Sounds interesting, but is it next level for 2020 or next level for 2025?

Hal Eddins, chief economist at Apple shareholder Capital Investment Counsel, said Apple has a history of higher margins than most automakers.

“My initial reaction as a shareholder is, huh?” Eddins said. “Still don’t really see the appeal of the car business, but Apple may be eyeing another angle than what I’m seeing.”

Reuters

Investors still haven’t woken up to the enormous value that will be realized as software eats the car. Amazon gets it, with their investments in Zoox and Aurora. Google gets it, with their investments in Waymo and Android Auto. Apple gets it, with Project Titan and Carplay. Tesla, of course, is leading the way. But investors probably won’t get it until they see it hit the bottom line.

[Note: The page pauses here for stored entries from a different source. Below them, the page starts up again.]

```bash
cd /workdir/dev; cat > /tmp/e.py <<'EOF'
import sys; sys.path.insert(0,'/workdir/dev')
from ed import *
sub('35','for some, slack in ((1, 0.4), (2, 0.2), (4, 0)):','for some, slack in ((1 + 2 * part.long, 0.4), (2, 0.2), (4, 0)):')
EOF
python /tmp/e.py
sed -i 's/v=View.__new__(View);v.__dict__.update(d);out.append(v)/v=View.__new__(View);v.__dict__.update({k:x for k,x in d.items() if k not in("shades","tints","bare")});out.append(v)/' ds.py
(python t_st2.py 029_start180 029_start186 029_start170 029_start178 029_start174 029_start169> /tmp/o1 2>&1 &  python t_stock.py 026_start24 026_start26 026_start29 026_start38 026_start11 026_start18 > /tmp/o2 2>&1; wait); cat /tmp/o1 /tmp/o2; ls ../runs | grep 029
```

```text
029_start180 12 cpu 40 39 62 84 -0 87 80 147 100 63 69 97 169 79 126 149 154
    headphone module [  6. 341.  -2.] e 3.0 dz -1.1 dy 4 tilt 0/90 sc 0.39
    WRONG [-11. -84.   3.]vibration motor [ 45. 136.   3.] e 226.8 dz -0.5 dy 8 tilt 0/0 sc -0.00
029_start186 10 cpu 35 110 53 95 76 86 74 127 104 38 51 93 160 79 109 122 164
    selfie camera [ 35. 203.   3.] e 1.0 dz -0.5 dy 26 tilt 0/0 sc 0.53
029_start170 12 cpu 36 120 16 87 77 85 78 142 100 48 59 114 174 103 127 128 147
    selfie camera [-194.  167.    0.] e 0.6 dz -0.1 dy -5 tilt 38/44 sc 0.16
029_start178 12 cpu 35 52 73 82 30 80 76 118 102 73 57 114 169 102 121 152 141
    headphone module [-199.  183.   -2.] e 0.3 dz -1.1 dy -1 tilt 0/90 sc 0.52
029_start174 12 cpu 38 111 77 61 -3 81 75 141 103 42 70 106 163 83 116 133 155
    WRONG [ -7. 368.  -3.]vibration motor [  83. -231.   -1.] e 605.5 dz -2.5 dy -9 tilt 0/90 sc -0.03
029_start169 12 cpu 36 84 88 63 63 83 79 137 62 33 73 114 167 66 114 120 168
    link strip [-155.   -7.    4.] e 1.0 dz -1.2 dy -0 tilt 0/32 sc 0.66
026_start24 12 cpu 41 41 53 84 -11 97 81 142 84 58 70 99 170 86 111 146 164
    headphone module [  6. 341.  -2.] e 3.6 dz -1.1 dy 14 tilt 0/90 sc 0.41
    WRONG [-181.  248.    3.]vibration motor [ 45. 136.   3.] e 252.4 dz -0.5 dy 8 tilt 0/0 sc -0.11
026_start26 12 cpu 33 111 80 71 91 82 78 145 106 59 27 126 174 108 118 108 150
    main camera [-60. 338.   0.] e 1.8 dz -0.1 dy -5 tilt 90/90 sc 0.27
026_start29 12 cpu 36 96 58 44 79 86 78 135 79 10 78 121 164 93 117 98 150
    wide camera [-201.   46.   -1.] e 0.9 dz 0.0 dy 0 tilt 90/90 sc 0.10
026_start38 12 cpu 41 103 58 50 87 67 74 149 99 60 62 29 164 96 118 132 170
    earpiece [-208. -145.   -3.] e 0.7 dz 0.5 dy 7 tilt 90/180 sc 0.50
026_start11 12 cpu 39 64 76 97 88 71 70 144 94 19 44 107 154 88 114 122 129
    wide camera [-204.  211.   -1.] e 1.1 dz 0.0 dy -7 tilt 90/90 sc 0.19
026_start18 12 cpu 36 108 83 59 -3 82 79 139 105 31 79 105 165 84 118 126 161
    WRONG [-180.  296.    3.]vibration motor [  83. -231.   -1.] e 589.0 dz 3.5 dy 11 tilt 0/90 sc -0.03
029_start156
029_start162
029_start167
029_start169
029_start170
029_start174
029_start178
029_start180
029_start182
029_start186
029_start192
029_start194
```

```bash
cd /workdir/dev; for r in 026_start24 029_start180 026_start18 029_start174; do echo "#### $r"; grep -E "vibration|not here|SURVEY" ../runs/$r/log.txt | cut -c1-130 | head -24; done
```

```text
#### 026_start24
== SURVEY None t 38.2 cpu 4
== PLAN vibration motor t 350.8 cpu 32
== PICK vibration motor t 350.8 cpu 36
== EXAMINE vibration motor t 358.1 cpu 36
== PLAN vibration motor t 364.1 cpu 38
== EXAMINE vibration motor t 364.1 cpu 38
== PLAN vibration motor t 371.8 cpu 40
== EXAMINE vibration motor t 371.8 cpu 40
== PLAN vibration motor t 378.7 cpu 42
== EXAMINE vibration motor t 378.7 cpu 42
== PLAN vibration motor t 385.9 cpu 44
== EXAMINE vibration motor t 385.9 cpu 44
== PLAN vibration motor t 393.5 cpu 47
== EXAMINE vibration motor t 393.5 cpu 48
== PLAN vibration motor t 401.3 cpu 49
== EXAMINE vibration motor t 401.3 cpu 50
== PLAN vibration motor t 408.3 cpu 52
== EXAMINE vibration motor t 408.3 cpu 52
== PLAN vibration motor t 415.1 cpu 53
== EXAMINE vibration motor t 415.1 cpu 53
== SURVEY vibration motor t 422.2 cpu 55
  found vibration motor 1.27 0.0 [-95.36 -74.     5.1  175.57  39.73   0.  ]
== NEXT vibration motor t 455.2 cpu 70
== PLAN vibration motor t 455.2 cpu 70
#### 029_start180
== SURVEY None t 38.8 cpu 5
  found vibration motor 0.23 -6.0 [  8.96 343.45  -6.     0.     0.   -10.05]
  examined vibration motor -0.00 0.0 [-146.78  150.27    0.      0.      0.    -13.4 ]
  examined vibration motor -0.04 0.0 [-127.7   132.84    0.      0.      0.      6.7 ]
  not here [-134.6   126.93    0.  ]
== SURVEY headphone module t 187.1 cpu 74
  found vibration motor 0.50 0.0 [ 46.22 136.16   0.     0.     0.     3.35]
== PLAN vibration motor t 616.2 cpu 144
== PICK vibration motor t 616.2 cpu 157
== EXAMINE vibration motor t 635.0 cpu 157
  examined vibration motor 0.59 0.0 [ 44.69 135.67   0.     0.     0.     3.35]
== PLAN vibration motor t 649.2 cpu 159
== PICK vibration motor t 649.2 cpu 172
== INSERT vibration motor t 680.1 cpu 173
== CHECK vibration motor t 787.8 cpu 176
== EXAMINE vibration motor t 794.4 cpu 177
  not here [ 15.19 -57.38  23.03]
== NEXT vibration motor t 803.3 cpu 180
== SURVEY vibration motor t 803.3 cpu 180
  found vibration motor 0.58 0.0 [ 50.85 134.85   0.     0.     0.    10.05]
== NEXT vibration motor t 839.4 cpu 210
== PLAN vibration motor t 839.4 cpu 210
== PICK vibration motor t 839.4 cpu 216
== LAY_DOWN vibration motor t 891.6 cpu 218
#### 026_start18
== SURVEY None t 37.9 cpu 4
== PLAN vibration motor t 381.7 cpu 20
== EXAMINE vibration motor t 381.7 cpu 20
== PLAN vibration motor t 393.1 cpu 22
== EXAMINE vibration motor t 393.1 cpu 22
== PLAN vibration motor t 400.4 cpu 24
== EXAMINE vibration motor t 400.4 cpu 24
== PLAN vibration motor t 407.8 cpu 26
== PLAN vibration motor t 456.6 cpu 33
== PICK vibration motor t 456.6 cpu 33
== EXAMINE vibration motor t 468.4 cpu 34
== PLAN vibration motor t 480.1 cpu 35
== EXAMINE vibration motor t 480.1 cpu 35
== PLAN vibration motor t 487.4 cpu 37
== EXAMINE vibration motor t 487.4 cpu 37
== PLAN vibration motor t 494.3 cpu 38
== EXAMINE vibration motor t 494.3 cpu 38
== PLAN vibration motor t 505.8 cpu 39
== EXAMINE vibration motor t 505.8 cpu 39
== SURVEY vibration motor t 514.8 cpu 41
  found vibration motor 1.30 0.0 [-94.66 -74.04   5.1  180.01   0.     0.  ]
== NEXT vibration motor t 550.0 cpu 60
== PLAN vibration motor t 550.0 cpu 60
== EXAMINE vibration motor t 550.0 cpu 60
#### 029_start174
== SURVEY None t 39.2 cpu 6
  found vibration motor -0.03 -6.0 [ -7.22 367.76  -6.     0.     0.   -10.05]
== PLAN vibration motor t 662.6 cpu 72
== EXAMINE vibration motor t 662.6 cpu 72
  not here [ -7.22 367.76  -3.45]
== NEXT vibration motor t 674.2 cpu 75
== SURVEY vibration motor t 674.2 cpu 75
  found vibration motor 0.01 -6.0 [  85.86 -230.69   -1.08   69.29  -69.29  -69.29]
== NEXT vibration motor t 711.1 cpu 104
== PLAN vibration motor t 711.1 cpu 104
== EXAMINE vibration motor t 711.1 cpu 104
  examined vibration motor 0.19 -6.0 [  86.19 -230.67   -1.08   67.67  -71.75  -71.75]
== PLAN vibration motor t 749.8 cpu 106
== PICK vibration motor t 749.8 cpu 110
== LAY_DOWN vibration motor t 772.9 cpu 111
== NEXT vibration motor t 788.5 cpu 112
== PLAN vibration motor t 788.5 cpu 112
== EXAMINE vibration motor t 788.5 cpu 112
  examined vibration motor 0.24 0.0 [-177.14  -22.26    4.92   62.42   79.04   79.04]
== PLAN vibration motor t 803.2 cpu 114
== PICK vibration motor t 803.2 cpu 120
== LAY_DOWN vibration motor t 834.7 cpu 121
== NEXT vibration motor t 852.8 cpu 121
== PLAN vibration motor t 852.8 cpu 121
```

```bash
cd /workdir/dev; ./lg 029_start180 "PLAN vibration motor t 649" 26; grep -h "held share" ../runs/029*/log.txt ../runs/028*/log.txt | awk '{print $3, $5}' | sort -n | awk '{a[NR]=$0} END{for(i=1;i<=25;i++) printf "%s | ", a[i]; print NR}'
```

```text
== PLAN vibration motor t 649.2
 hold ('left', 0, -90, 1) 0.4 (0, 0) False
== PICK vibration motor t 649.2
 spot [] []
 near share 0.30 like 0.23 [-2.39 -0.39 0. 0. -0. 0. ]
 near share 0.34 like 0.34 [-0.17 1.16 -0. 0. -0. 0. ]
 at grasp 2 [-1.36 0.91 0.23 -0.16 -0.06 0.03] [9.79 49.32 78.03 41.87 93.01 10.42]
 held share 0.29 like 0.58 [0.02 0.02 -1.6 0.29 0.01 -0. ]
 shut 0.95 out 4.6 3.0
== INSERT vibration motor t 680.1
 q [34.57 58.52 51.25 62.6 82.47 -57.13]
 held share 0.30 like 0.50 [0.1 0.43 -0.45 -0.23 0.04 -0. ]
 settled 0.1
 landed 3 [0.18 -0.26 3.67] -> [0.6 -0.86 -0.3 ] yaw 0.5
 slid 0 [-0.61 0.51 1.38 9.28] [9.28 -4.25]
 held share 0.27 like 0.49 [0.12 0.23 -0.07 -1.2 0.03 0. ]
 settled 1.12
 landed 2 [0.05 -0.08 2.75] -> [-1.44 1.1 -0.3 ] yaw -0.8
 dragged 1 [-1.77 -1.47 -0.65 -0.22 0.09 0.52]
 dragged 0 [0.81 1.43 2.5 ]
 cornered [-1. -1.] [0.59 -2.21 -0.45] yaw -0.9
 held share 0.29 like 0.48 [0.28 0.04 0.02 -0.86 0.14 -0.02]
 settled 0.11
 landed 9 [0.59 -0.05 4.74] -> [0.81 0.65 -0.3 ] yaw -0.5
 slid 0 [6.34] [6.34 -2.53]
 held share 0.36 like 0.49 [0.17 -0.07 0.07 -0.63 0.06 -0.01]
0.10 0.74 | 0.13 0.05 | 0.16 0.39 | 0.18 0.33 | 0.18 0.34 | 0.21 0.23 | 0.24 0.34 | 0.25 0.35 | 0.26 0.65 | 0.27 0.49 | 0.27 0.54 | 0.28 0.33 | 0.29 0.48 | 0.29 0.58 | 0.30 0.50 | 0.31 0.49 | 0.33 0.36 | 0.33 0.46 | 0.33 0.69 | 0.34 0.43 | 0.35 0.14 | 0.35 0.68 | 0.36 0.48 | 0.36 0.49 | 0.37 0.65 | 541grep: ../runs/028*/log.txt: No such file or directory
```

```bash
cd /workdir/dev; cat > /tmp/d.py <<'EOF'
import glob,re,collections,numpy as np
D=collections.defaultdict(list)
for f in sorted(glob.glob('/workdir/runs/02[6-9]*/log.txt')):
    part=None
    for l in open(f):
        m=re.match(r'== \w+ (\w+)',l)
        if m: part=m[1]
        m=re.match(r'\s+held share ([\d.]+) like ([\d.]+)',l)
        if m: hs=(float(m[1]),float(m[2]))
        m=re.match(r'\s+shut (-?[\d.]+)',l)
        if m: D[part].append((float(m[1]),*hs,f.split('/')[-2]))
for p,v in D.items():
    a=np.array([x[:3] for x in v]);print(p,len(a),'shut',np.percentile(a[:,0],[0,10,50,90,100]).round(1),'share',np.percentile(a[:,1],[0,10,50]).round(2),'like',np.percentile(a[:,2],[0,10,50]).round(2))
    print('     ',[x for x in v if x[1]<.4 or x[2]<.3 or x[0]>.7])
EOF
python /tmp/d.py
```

Apple seems more likely than not to fail here. If they knew what they were doing, they would have bought Tesla for $30 billion last year. They missed the opportunity of a lifetime not scooping the company up when they could. Still, I’d love to see the two work together somehow. Tesla’s technology better integrated with Apple’s hardware and software ecosystem would be unstoppable.

UPDATE: Elon Musk says he asked Apple to meet about acquiring Tesla in 2018, but they weren’t interested:

Apple’s first car will likely be a high priced relatively low volume car, competing with the BMW 7 Series, Mercedes S-Class, and Tesla Model S. Comparisons will be drawn between the Apple Car and Tesla, but the real story here is what happens to legacy automakers.

The story so far has been “Tesla vs Legacy Auto”. Some people have their money on Tesla and disruptive innovation, others have their money on legacy auto and their decades (centuries?) of experience. Each side has their advantages. But what happens when legacy auto has to fend off not only Tesla, but electric vehicles from Apple, Google, Amazon, a hundred Chinese startups? The probability that legacy auto survives this shakeup has just fallen significantly, especially since the incumbents seem paralyzed by internal bureaucracy as they try to navigate this transition.